Roth IRAs come with an income ceiling: earn above the annual limit and you cannot contribute directly. But there is no income limit on converting money to a Roth. The backdoor Roth IRA stitches those two facts together into a legal, IRS-acknowledged workaround that lets high earners get money into a Roth every year.

The two-step move

  1. Contribute to a traditional IRA. Put up to the annual limit ($7,000 for 2025, or $8,000 if you are 50+) into a traditional IRA as a nondeductible contribution. Because you are over the income limit, you take no deduction — this is after-tax money going in.
  2. Convert it to a Roth IRA. Shortly after, convert that traditional IRA balance to a Roth. Since the contribution was already after-tax, there is little or no additional tax on the conversion — only on any gains earned in between.

You report the nondeductible contribution on Form 8606, which tracks your after-tax "basis" so you are not taxed twice. The result: $7,000 of new Roth money despite being over the direct-contribution limit.

See where your income lands →The free calculator shows your marginal bracket — useful context for whether a backdoor Roth or other moves make sense this year.

The pro-rata rule — the trap that catches everyone

This is the part people get wrong. The IRS does not let you cherry-pick and convert only your after-tax dollars. Under the pro-rata rule, the taxable portion of any conversion is based on the ratio of pre-tax to after-tax money across all your traditional, SEP, and SIMPLE IRAs combined, measured at year-end.

Example: if you have $93,000 of pre-tax money in a rollover IRA and add a $7,000 nondeductible contribution, your IRAs are 93% pre-tax. Converting $7,000 means about 93% of it — roughly $6,510 — is taxable, even though you "meant" to convert only the new after-tax money. The clean backdoor Roth only works well when you have little or no existing pre-tax IRA balance.

The fix: roll pre-tax IRAs into a 401(k). Employer 401(k) balances are not counted in the pro-rata calculation. If your workplace plan accepts incoming rollovers, moving your pre-tax IRA money into the 401(k) first empties the "IRA bucket," so a subsequent backdoor Roth converts cleanly with essentially no tax.

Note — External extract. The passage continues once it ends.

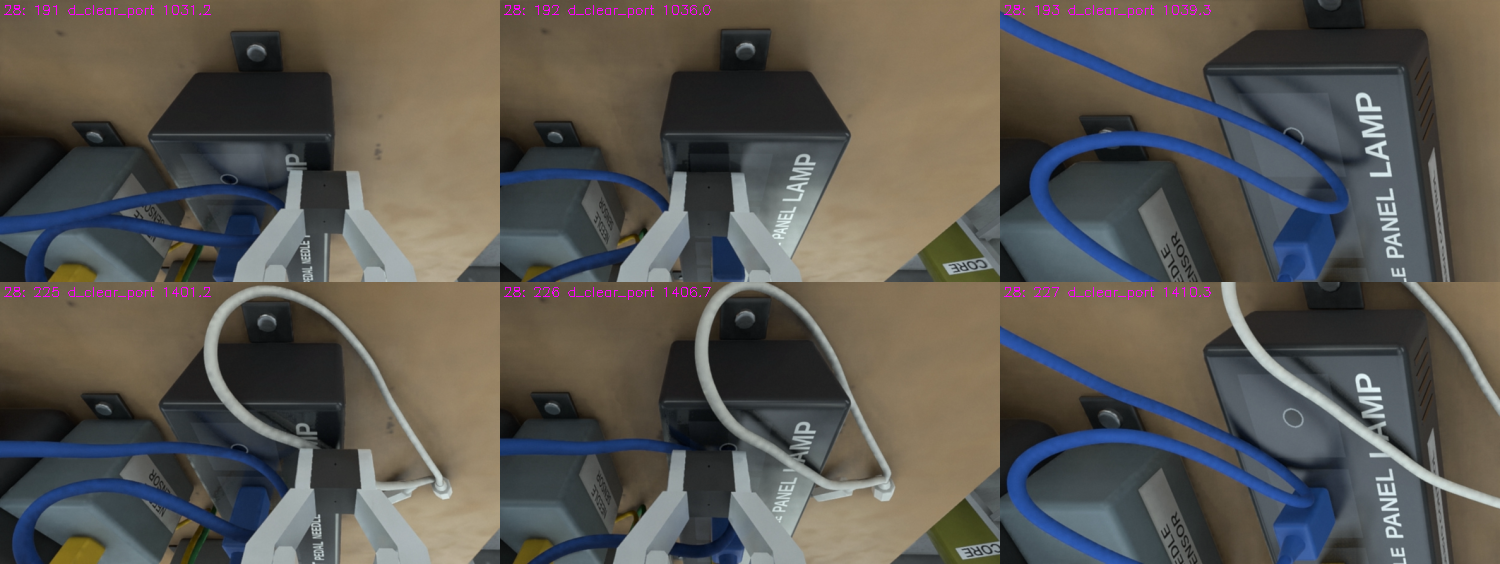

Mega-backdoor Roth: the bigger cousin

If your 401(k) plan allows after-tax contributions (a separate bucket beyond the normal $23,500 deferral) and permits in-plan Roth conversions or in-service withdrawals, you may be able to funnel tens of thousands more into Roth each year — the mega-backdoor Roth. It only works if your specific plan offers both features, so check the plan documents or ask HR before counting on it.

Is it legal?

Yes. The backdoor Roth has been widely used for years, and Congress has acknowledged the technique in legislative history. That said, execution details matter — the pro-rata rule, Form 8606, the timing of the conversion, and any gains between steps — and there have been periodic legislative proposals to curtail it. Because a mistake can create unexpected taxable income, many people have a CPA handle the first one and confirm the strategy still applies for the current tax year.

Reminder: This guide is general education, not tax advice, and it addresses U.S. federal rules only — it ignores state and local taxes, and rules change. Figures are 2025 tax-year unless noted. Verify current numbers at IRS.gov and consult a qualified CPA or tax advisor about your situation.